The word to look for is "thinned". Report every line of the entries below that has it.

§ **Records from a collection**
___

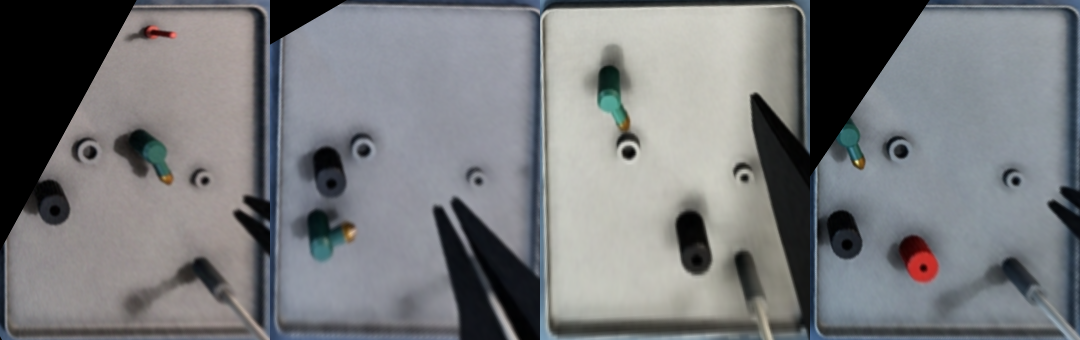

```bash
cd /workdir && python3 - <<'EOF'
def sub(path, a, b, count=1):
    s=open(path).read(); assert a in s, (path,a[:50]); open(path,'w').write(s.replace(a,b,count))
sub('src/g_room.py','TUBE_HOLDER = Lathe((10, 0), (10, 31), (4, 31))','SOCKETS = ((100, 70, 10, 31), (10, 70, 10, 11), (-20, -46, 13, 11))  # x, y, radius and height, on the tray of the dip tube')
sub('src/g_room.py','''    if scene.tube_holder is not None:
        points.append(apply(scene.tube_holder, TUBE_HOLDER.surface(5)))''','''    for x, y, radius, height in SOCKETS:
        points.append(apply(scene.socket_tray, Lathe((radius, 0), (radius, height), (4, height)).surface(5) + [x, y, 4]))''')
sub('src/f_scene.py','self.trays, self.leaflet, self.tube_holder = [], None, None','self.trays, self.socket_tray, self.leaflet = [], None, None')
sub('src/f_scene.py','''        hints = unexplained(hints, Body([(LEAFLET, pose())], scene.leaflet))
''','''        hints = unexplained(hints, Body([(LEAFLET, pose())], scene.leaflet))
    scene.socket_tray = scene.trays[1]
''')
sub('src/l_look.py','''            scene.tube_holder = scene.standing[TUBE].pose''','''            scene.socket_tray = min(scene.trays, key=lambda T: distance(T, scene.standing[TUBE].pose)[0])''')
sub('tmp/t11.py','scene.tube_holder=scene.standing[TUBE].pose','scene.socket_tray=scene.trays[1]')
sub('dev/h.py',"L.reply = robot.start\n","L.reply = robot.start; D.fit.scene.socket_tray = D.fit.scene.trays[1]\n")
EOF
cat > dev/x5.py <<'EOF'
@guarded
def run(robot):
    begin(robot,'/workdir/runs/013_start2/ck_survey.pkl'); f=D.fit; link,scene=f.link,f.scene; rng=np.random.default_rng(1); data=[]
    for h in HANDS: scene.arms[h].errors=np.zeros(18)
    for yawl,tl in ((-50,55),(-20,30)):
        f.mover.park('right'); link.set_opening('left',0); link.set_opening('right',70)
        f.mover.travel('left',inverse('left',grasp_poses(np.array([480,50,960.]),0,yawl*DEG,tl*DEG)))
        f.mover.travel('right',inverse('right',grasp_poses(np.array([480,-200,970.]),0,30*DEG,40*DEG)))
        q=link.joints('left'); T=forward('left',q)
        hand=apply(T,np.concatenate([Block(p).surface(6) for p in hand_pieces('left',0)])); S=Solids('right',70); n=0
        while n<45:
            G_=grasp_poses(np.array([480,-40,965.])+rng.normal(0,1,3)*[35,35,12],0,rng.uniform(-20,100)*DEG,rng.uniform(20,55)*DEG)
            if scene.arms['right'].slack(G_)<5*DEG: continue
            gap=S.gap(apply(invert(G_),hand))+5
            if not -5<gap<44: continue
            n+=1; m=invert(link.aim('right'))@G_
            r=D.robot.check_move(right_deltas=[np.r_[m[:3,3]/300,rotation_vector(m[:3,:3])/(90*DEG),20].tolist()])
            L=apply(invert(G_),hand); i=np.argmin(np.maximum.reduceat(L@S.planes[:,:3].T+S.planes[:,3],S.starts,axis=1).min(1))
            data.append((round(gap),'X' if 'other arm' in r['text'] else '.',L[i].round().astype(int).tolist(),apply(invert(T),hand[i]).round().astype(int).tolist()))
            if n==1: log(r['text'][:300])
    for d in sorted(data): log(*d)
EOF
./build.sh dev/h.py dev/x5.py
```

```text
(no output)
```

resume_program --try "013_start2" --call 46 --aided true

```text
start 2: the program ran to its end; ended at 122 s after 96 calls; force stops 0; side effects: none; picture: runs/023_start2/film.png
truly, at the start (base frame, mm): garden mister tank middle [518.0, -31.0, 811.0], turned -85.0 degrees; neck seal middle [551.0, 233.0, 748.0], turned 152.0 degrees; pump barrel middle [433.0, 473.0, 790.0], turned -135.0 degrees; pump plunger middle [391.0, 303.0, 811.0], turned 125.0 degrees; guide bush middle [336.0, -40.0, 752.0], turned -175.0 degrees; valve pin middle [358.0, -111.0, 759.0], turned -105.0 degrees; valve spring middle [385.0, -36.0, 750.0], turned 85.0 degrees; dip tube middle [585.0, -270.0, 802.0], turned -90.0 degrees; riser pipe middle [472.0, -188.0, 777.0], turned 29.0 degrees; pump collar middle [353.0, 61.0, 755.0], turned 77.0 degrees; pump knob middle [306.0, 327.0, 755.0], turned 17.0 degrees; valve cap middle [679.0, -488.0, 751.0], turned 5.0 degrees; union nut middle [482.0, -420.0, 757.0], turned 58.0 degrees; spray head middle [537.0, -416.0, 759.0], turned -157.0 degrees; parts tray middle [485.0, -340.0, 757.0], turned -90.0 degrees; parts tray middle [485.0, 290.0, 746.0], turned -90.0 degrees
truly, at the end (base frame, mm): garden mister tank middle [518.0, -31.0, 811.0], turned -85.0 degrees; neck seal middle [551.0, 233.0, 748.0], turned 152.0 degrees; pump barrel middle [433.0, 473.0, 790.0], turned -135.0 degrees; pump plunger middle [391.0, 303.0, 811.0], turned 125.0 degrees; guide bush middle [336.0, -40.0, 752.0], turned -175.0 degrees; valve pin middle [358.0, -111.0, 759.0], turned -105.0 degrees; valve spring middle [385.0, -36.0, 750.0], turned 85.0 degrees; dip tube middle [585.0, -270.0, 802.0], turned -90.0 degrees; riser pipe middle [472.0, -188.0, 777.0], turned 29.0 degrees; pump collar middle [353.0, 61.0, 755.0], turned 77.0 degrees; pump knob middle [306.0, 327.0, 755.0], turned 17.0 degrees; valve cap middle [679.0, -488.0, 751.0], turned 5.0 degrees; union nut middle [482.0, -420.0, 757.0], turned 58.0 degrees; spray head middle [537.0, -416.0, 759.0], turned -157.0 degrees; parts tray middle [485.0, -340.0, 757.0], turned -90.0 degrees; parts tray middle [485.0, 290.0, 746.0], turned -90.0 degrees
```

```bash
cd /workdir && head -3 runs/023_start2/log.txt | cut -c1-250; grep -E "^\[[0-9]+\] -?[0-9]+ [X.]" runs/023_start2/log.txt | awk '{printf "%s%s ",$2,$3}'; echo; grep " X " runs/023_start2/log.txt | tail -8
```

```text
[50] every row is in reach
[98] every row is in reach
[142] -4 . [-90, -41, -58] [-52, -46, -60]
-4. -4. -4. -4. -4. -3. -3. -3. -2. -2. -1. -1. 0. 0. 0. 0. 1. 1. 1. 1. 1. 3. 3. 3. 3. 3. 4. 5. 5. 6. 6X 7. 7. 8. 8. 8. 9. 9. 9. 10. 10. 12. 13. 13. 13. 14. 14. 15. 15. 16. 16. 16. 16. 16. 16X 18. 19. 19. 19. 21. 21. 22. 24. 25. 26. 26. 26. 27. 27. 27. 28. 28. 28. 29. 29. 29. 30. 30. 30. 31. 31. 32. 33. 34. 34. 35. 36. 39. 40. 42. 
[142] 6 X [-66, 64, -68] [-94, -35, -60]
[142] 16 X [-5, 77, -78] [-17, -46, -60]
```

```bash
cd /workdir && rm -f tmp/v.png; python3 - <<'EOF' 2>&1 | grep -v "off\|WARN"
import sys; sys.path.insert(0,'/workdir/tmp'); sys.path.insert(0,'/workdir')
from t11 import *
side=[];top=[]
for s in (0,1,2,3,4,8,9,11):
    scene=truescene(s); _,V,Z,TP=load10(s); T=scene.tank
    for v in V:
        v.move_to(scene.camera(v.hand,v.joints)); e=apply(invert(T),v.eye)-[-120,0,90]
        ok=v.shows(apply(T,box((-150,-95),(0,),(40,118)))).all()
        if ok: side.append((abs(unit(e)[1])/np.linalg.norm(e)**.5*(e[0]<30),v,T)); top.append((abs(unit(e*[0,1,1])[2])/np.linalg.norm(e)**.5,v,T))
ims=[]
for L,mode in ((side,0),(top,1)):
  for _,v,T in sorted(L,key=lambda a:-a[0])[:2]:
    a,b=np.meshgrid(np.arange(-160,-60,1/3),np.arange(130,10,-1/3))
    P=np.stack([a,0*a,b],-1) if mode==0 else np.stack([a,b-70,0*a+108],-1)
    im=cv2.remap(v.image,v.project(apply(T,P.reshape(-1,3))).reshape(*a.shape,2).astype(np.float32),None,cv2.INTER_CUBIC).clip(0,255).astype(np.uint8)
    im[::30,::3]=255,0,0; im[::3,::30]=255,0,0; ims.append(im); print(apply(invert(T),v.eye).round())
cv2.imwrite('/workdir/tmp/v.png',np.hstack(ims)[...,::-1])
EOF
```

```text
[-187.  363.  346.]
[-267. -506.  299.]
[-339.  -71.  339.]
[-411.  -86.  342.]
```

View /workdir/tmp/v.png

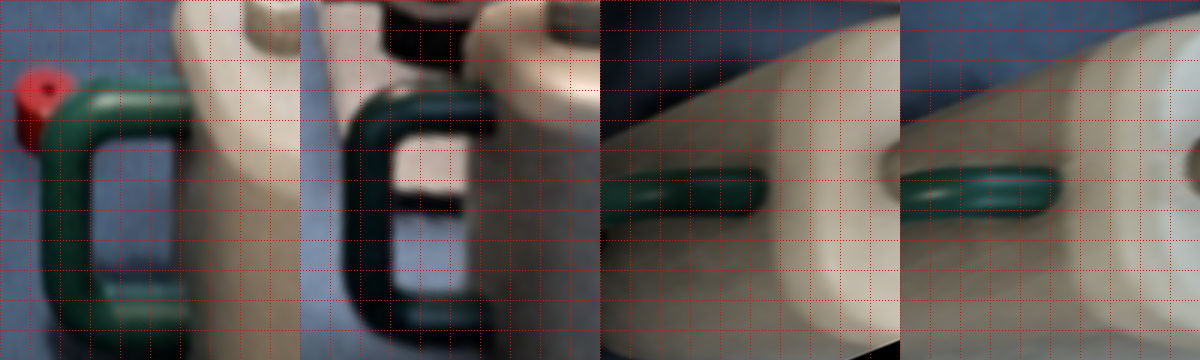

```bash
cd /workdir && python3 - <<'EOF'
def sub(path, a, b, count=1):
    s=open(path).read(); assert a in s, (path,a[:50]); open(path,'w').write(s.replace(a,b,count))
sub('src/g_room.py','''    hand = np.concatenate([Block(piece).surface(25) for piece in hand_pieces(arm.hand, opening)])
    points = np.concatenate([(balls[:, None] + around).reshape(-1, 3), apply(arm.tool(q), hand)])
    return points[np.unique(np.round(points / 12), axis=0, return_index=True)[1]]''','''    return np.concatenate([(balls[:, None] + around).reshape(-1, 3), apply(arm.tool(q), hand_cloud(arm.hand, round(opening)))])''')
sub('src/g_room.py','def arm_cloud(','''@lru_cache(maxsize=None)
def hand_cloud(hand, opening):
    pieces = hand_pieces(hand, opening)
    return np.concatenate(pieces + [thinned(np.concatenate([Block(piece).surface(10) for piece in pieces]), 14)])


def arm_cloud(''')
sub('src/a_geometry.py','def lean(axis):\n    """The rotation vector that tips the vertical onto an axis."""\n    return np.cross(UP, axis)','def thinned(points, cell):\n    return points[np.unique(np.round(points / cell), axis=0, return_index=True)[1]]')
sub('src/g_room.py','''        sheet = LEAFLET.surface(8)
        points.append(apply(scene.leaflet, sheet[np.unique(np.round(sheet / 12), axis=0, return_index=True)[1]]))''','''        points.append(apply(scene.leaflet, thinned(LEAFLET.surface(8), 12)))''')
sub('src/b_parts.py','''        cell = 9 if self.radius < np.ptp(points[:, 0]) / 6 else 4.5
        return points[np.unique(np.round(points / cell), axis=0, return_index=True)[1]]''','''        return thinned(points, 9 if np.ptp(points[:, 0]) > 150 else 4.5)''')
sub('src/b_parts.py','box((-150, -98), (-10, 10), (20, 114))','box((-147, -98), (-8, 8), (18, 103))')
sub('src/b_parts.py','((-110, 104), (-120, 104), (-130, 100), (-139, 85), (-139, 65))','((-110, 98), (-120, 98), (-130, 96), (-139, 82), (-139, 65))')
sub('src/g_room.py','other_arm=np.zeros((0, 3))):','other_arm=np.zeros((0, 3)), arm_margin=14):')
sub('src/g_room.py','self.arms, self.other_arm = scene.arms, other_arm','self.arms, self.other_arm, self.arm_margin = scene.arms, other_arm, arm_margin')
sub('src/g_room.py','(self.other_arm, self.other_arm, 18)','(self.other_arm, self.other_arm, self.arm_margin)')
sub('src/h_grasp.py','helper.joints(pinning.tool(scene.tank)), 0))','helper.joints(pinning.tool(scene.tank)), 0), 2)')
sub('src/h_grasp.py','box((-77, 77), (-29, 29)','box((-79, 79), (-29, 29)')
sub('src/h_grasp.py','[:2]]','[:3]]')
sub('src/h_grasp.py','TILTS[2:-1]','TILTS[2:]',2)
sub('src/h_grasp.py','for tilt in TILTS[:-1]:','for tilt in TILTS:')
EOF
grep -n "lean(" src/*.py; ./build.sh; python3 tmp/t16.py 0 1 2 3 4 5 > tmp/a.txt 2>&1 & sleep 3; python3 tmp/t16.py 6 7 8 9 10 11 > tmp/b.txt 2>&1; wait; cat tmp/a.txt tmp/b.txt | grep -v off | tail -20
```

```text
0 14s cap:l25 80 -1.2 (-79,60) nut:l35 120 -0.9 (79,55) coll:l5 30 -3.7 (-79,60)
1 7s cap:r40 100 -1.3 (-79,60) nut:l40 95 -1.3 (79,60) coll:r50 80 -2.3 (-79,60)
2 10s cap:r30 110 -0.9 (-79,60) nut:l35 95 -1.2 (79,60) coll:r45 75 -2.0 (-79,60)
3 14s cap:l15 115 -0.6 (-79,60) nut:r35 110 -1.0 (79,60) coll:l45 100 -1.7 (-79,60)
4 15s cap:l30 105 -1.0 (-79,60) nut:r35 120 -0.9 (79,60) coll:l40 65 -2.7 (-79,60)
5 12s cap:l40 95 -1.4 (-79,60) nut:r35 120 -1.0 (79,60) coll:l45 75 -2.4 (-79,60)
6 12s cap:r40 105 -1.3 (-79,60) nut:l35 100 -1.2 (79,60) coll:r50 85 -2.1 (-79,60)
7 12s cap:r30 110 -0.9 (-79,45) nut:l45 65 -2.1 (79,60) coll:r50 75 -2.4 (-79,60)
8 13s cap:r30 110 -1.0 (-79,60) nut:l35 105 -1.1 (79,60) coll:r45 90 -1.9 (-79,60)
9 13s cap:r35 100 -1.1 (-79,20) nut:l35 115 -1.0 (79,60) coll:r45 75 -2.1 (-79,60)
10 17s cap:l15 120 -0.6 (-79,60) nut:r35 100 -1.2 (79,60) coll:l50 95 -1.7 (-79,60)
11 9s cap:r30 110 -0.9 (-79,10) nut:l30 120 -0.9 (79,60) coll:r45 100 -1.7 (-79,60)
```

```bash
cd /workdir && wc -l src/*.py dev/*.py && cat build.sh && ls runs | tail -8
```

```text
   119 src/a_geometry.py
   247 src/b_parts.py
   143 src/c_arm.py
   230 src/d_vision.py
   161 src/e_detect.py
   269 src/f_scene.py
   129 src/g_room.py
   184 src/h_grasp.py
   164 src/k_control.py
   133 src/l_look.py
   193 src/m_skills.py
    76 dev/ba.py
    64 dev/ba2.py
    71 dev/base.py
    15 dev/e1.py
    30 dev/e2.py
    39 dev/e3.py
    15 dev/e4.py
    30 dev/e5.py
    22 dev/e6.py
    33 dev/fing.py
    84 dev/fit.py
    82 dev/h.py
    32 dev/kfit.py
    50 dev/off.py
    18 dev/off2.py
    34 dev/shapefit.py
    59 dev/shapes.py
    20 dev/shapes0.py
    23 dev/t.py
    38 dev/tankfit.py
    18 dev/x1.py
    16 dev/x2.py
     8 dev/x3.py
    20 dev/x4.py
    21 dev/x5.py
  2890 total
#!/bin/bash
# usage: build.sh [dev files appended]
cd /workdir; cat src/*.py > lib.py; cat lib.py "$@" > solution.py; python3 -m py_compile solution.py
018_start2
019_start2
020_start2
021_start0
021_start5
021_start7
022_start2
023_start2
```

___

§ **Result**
    return np.concatenate(pieces + [thinned(np.concatenate([Block(piece).surface(10) for piece in pieces]), 14)])
sub('src/a_geometry.py','def lean(axis):\n    """The rotation vector that tips the vertical onto an axis."""\n    return np.cross(UP, axis)','def thinned(points, cell):\n    return points[np.unique(np.round(points / cell), axis=0, return_index=True)[1]]')
        points.append(apply(scene.leaflet, sheet[np.unique(np.round(sheet / 12), axis=0, return_index=True)[1]]))''','''        points.append(apply(scene.leaflet, thinned(LEAFLET.surface(8), 12)))''')
        return points[np.unique(np.round(points / cell), axis=0, return_index=True)[1]]''','''        return thinned(points, 9 if np.ptp(points[:, 0]) > 150 else 4.5)''')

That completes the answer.